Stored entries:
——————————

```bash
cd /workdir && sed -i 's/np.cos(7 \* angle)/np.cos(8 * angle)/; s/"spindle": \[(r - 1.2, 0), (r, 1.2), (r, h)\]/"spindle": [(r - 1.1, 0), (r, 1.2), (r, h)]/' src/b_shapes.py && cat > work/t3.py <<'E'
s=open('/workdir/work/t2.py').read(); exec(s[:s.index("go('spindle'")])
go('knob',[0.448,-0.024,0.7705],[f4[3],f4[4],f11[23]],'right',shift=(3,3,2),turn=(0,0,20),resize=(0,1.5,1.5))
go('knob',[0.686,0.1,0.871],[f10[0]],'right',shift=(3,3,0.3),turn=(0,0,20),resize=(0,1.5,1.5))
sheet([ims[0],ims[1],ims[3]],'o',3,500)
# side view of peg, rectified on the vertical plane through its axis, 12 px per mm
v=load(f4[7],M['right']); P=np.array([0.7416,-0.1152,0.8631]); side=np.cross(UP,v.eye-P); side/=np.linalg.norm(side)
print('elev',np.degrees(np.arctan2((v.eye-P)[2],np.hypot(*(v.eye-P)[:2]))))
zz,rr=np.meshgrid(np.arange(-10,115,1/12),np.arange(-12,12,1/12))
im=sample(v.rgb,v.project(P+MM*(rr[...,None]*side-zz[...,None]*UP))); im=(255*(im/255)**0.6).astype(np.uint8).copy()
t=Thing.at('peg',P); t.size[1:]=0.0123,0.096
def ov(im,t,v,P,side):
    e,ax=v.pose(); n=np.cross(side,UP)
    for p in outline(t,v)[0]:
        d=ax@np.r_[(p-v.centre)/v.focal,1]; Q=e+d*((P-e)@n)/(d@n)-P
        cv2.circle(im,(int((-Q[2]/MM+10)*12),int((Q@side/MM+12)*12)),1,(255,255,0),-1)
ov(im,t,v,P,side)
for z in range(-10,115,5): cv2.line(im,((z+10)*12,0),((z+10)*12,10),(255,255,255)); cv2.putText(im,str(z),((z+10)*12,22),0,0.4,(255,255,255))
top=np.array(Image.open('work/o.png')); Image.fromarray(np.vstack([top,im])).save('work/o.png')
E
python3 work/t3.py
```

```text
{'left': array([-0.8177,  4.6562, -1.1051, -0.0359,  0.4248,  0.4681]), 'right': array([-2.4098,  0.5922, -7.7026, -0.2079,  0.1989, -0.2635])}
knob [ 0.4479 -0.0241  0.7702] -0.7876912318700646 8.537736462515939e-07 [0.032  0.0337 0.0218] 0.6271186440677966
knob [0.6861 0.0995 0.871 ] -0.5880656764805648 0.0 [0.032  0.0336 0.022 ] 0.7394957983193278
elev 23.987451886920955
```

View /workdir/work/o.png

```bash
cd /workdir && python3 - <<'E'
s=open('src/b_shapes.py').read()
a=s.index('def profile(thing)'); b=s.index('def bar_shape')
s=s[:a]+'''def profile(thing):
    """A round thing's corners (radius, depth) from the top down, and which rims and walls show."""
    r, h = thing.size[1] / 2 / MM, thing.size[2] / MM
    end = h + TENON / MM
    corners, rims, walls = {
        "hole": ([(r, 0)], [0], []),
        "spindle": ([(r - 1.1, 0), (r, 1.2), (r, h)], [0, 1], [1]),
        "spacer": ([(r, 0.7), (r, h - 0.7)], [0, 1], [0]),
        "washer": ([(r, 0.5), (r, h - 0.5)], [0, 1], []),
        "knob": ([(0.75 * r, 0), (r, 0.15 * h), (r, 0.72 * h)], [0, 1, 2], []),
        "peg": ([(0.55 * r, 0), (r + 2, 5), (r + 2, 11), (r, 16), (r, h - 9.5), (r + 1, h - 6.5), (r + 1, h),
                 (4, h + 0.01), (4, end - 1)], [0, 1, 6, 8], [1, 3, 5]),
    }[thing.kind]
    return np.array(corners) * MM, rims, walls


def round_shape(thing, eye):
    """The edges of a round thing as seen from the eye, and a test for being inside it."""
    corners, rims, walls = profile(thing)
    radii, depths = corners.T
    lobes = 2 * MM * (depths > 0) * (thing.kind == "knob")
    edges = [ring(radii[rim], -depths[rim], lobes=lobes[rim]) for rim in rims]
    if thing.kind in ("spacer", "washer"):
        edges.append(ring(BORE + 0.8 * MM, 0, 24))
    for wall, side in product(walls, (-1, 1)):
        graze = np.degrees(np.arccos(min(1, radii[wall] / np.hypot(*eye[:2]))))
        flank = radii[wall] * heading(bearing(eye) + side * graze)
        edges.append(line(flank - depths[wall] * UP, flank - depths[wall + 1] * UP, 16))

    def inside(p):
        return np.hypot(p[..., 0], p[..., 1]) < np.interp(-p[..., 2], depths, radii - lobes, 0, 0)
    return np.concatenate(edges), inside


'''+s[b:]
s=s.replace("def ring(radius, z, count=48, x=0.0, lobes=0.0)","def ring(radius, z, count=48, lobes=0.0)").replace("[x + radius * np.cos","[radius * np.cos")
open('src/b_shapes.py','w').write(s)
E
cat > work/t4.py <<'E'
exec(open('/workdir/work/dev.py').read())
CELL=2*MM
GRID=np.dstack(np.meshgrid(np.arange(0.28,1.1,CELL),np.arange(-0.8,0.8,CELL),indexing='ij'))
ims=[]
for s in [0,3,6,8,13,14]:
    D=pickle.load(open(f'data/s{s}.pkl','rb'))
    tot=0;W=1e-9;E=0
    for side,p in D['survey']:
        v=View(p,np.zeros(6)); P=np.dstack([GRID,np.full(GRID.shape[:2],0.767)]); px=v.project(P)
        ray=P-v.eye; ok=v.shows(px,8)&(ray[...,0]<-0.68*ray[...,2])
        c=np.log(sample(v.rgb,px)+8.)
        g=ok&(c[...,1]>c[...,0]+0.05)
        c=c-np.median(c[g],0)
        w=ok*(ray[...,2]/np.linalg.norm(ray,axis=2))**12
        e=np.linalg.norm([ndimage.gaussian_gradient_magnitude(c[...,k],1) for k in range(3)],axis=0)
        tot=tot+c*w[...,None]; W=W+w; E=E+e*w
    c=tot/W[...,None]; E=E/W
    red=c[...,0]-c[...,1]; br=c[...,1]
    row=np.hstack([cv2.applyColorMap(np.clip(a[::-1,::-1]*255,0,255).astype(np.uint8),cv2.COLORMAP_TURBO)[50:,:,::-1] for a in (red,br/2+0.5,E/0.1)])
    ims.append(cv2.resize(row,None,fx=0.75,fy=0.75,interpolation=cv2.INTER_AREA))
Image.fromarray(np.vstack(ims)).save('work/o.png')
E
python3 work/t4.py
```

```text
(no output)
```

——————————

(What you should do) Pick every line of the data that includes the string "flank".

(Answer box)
        flank = radii[wall] * heading(bearing(eye) + side * graze)
        edges.append(line(flank - depths[wall] * UP, flank - depths[wall + 1] * UP, 16))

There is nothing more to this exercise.